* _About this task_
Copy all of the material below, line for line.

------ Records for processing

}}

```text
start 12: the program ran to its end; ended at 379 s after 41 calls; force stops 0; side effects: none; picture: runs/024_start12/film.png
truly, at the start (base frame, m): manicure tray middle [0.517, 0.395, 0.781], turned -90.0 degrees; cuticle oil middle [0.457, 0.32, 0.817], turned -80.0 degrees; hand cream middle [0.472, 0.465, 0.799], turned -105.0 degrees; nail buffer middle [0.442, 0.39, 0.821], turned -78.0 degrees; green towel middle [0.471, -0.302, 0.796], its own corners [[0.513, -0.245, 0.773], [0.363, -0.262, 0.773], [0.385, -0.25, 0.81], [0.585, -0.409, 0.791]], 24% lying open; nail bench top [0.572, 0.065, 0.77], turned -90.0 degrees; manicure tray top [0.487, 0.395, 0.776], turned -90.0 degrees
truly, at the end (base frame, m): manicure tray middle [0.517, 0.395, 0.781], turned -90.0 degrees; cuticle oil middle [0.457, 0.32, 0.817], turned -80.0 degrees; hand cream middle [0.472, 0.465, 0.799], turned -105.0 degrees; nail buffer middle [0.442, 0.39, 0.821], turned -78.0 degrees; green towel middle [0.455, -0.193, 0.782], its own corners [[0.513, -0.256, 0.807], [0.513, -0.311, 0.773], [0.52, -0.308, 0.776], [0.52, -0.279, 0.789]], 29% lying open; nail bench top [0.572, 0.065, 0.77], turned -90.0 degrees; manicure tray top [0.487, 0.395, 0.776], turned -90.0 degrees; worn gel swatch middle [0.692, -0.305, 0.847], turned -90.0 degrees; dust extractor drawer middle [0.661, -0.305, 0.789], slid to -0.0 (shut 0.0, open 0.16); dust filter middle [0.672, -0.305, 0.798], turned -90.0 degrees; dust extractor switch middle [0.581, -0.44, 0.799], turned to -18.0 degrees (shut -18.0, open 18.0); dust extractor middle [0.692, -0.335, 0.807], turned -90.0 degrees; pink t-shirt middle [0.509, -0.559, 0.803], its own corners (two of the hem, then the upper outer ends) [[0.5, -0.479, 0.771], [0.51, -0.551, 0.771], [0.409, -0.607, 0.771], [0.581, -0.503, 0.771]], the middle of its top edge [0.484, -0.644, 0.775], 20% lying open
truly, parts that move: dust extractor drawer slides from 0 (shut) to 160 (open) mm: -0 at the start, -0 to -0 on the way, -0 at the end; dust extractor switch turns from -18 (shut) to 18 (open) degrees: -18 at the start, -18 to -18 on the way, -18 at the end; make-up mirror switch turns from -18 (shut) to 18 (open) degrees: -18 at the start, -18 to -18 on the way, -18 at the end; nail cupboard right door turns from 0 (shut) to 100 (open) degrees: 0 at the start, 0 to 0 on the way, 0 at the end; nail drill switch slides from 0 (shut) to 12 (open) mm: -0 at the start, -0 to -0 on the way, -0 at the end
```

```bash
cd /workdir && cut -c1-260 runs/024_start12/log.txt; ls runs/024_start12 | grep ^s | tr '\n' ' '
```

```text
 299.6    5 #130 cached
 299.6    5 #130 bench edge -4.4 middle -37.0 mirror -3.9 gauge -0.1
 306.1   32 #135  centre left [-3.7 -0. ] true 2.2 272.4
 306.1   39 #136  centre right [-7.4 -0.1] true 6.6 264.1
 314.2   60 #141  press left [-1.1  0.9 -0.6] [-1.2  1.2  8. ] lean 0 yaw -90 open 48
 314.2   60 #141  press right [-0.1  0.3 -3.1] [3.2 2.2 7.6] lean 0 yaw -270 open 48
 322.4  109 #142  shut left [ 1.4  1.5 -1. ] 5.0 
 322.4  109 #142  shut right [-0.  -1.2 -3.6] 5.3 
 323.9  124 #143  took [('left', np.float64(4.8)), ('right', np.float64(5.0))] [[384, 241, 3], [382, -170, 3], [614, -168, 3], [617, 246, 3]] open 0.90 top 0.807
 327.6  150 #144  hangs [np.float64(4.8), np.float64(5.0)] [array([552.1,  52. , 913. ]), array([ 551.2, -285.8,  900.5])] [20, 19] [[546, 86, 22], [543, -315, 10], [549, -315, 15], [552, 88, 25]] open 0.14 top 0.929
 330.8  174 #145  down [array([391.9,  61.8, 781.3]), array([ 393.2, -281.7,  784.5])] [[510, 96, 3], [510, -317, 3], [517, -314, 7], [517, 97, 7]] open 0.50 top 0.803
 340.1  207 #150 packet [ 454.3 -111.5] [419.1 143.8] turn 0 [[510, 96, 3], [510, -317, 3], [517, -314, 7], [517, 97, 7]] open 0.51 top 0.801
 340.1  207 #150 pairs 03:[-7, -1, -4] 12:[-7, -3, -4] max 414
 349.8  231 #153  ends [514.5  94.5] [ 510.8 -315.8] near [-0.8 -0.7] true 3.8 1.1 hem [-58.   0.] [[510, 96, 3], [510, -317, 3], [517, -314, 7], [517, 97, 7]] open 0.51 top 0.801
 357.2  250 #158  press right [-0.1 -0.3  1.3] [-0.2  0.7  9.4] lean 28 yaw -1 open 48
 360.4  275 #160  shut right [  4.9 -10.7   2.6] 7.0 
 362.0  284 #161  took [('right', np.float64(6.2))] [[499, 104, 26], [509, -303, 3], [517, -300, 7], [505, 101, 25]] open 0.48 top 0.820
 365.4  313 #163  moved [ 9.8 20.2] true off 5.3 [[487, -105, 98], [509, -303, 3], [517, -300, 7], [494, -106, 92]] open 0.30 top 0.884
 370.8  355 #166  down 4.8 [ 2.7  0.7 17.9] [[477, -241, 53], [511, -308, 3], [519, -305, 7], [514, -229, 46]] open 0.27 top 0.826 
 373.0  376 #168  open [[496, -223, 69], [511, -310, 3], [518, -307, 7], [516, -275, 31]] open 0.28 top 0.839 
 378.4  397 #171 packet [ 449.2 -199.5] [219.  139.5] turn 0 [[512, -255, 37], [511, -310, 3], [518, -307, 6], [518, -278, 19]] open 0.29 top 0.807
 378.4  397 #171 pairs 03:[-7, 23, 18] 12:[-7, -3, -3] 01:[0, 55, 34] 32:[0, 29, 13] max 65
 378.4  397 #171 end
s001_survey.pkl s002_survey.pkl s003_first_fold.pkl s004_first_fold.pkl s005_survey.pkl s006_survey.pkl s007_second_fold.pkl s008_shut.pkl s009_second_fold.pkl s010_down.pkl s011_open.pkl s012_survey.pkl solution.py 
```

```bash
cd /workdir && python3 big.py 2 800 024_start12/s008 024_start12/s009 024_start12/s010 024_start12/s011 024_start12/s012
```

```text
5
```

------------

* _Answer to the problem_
}}

```text
start 12: the program ran to its end; ended at 379 s after 41 calls; force stops 0; side effects: none; picture: runs/024_start12/film.png
truly, at the start (base frame, m): manicure tray middle [0.517, 0.395, 0.781], turned -90.0 degrees; cuticle oil middle [0.457, 0.32, 0.817], turned -80.0 degrees; hand cream middle [0.472, 0.465, 0.799], turned -105.0 degrees; nail buffer middle [0.442, 0.39, 0.821], turned -78.0 degrees; green towel middle [0.471, -0.302, 0.796], its own corners [[0.513, -0.245, 0.773], [0.363, -0.262, 0.773], [0.385, -0.25, 0.81], [0.585, -0.409, 0.791]], 24% lying open; nail bench top [0.572, 0.065, 0.77], turned -90.0 degrees; manicure tray top [0.487, 0.395, 0.776], turned -90.0 degrees
truly, at the end (base frame, m): manicure tray middle [0.517, 0.395, 0.781], turned -90.0 degrees; cuticle oil middle [0.457, 0.32, 0.817], turned -80.0 degrees; hand cream middle [0.472, 0.465, 0.799], turned -105.0 degrees; nail buffer middle [0.442, 0.39, 0.821], turned -78.0 degrees; green towel middle [0.455, -0.193, 0.782], its own corners [[0.513, -0.256, 0.807], [0.513, -0.311, 0.773], [0.52, -0.308, 0.776], [0.52, -0.279, 0.789]], 29% lying open; nail bench top [0.572, 0.065, 0.77], turned -90.0 degrees; manicure tray top [0.487, 0.395, 0.776], turned -90.0 degrees; worn gel swatch middle [0.692, -0.305, 0.847], turned -90.0 degrees; dust extractor drawer middle [0.661, -0.305, 0.789], slid to -0.0 (shut 0.0, open 0.16); dust filter middle [0.672, -0.305, 0.798], turned -90.0 degrees; dust extractor switch middle [0.581, -0.44, 0.799], turned to -18.0 degrees (shut -18.0, open 18.0); dust extractor middle [0.692, -0.335, 0.807], turned -90.0 degrees; pink t-shirt middle [0.509, -0.559, 0.803], its own corners (two of the hem, then the upper outer ends) [[0.5, -0.479, 0.771], [0.51, -0.551, 0.771], [0.409, -0.607, 0.771], [0.581, -0.503, 0.771]], the middle of its top edge [0.484, -0.644, 0.775], 20% lying open
truly, parts that move: dust extractor drawer slides from 0 (shut) to 160 (open) mm: -0 at the start, -0 to -0 on the way, -0 at the end; dust extractor switch turns from -18 (shut) to 18 (open) degrees: -18 at the start, -18 to -18 on the way, -18 at the end; make-up mirror switch turns from -18 (shut) to 18 (open) degrees: -18 at the start, -18 to -18 on the way, -18 at the end; nail cupboard right door turns from 0 (shut) to 100 (open) degrees: 0 at the start, 0 to 0 on the way, 0 at the end; nail drill switch slides from 0 (shut) to 12 (open) mm: -0 at the start, -0 to -0 on the way, -0 at the end
```

```bash
cd /workdir && cut -c1-260 runs/024_start12/log.txt; ls runs/024_start12 | grep ^s | tr '\n' ' '
```

```text
 299.6    5 #130 cached
 299.6    5 #130 bench edge -4.4 middle -37.0 mirror -3.9 gauge -0.1
 306.1   32 #135  centre left [-3.7 -0. ] true 2.2 272.4
 306.1   39 #136  centre right [-7.4 -0.1] true 6.6 264.1
 314.2   60 #141  press left [-1.1  0.9 -0.6] [-1.2  1.2  8. ] lean 0 yaw -90 open 48
 314.2   60 #141  press right [-0.1  0.3 -3.1] [3.2 2.2 7.6] lean 0 yaw -270 open 48
 322.4  109 #142  shut left [ 1.4  1.5 -1. ] 5.0 
 322.4  109 #142  shut right [-0.  -1.2 -3.6] 5.3 
 323.9  124 #143  took [('left', np.float64(4.8)), ('right', np.float64(5.0))] [[384, 241, 3], [382, -170, 3], [614, -168, 3], [617, 246, 3]] open 0.90 top 0.807
 327.6  150 #144  hangs [np.float64(4.8), np.float64(5.0)] [array([552.1,  52. , 913. ]), array([ 551.2, -285.8,  900.5])] [20, 19] [[546, 86, 22], [543, -315, 10], [549, -315, 15], [552, 88, 25]] open 0.14 top 0.929
 330.8  174 #145  down [array([391.9,  61.8, 781.3]), array([ 393.2, -281.7,  784.5])] [[510, 96, 3], [510, -317, 3], [517, -314, 7], [517, 97, 7]] open 0.50 top 0.803
 340.1  207 #150 packet [ 454.3 -111.5] [419.1 143.8] turn 0 [[510, 96, 3], [510, -317, 3], [517, -314, 7], [517, 97, 7]] open 0.51 top 0.801
 340.1  207 #150 pairs 03:[-7, -1, -4] 12:[-7, -3, -4] max 414
 349.8  231 #153  ends [514.5  94.5] [ 510.8 -315.8] near [-0.8 -0.7] true 3.8 1.1 hem [-58.   0.] [[510, 96, 3], [510, -317, 3], [517, -314, 7], [517, 97, 7]] open 0.51 top 0.801
 357.2  250 #158  press right [-0.1 -0.3  1.3] [-0.2  0.7  9.4] lean 28 yaw -1 open 48
 360.4  275 #160  shut right [  4.9 -10.7   2.6] 7.0 
 362.0  284 #161  took [('right', np.float64(6.2))] [[499, 104, 26], [509, -303, 3], [517, -300, 7], [505, 101, 25]] open 0.48 top 0.820
 365.4  313 #163  moved [ 9.8 20.2] true off 5.3 [[487, -105, 98], [509, -303, 3], [517, -300, 7], [494, -106, 92]] open 0.30 top 0.884
 370.8  355 #166  down 4.8 [ 2.7  0.7 17.9] [[477, -241, 53], [511, -308, 3], [519, -305, 7], [514, -229, 46]] open 0.27 top 0.826 
 373.0  376 #168  open [[496, -223, 69], [511, -310, 3], [518, -307, 7], [516, -275, 31]] open 0.28 top 0.839 
 378.4  397 #171 packet [ 449.2 -199.5] [219.  139.5] turn 0 [[512, -255, 37], [511, -310, 3], [518, -307, 6], [518, -278, 19]] open 0.29 top 0.807
 378.4  397 #171 pairs 03:[-7, 23, 18] 12:[-7, -3, -3] 01:[0, 55, 34] 32:[0, 29, 13] max 65
 378.4  397 #171 end
s001_survey.pkl s002_survey.pkl s003_first_fold.pkl s004_first_fold.pkl s005_survey.pkl s006_survey.pkl s007_second_fold.pkl s008_shut.pkl s009_second_fold.pkl s010_down.pkl s011_open.pkl s012_survey.pkl solution.py 
```

```bash
cd /workdir && python3 big.py 2 800 024_start12/s008 024_start12/s009 024_start12/s010 024_start12/s011 024_start12/s012
```

```text
5
```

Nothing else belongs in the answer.